MongoDB and Apache Cassandra are both popular NoSQL distributed database systems. In this article, I will review how the CAP and PACELC theorems classify these systems. I will then show how both systems can be configured to deviate from their classifications in production environments. 

The CAP Theorem

The CAP theorem states that a distributed system can provide only two of three desired properties: consistency, availability, and partition tolerance. 

Consistency (C): Every client sees the same data. Every read receives the data from the most recent write. 

Availability (A): Every request gets a non-error response, but the response may not contain the most recent data.

Partition Tolerance (P): The system continues to operate despite one or more breaks in inter-node communication caused by a network or node failure. 

Because a distributed system must be partition tolerant, the only choices are deciding between availability and consistency. If part of a cluster becomes unavailable, a system will either: 

  • Safeguard data consistency by canceling the request even if it decreases the availability of the system. Such systems are called CP systems. 
  • Provide availability even though inconsistent data may be returned. These systems are AP distributed systems. 

According to the CAP theorem, MongoDB is a CP system and Cassandra is an AP system.

CAP theorem provides an overly simplified view of today’s distributed systems such as MongoDB and Cassandra. Under normal operations, availability and consistency are adjustable and can be configured to meet specific requirements. However, in keeping with CAP, increasing one state decreases the other. Hence, it would be more correct to describe the default behavior of MongDB or Cassandra as CP or AP. This is discussed in more detail below.

PACELC Theorem

The PACELC theorem was proposed by Daniel J. Abadi in 2010 to address two major oversights of CAP:

  1. It considers the behavior of a distributed system only during a failure condition (the network partition)
  2. It fails to consider that in normal operations, there is always a tradeoff between consistency and latency

PACELC is summarized as follows: In the event of a partition failure, a distributed system must choose between Availability (A) and Consistency, else (E) when running normally it must choose between latency (L) or consistency (C).

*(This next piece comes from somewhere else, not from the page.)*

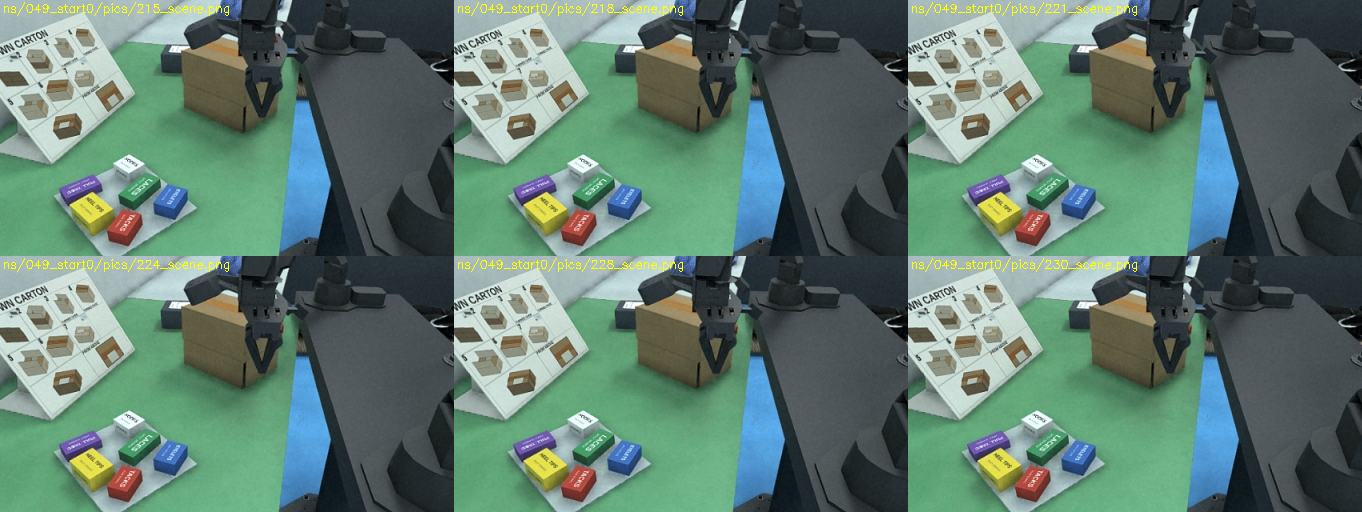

MongoDB is classified as a PC+EC system. During normal operations and during partition failures, it emphasizes consistency. Cassandra is a PA+EL system. During a partition failure it favors availability. Under normal operations, Cassandra gives up consistency for lower latency. However, like CAP, PACELC describes a default behavior

(As an aside, there are no distributed systems that are AC or PC+EC. These categories describe stand-alone ACID-compliant relational database management systems).

Apache Cassandra vs. MongoDB Architectures

MongoDB is a NoSQL document database. It is a single-master distributed system that uses asynchronous replication to distribute multiple copies of the data for high availability. A MongoDB is a group of instances running mongod and maintaining the same data. The MongoDB documentation refers to this grouping as a replica set. But, for simplicity, I will use the MongoDB cluster. 

A MongoDB cluster is composed of two types of data-bearing members: 

Primary: The primary is the master node and receives all write operations. 

Secondaries: The secondaries receive replicated data from the primary to maintain an identical data set. 

By default, the primary member handles all reads and writes. Optionally, a MongoDB client can route some or all reads to the secondary members. Writes must be sent to the primary. 

If the primary member fails, all writes are suspended until a new primary is selected from one of the secondary members. According to the MongoDB documentation, this process requires up to 12 seconds to complete. 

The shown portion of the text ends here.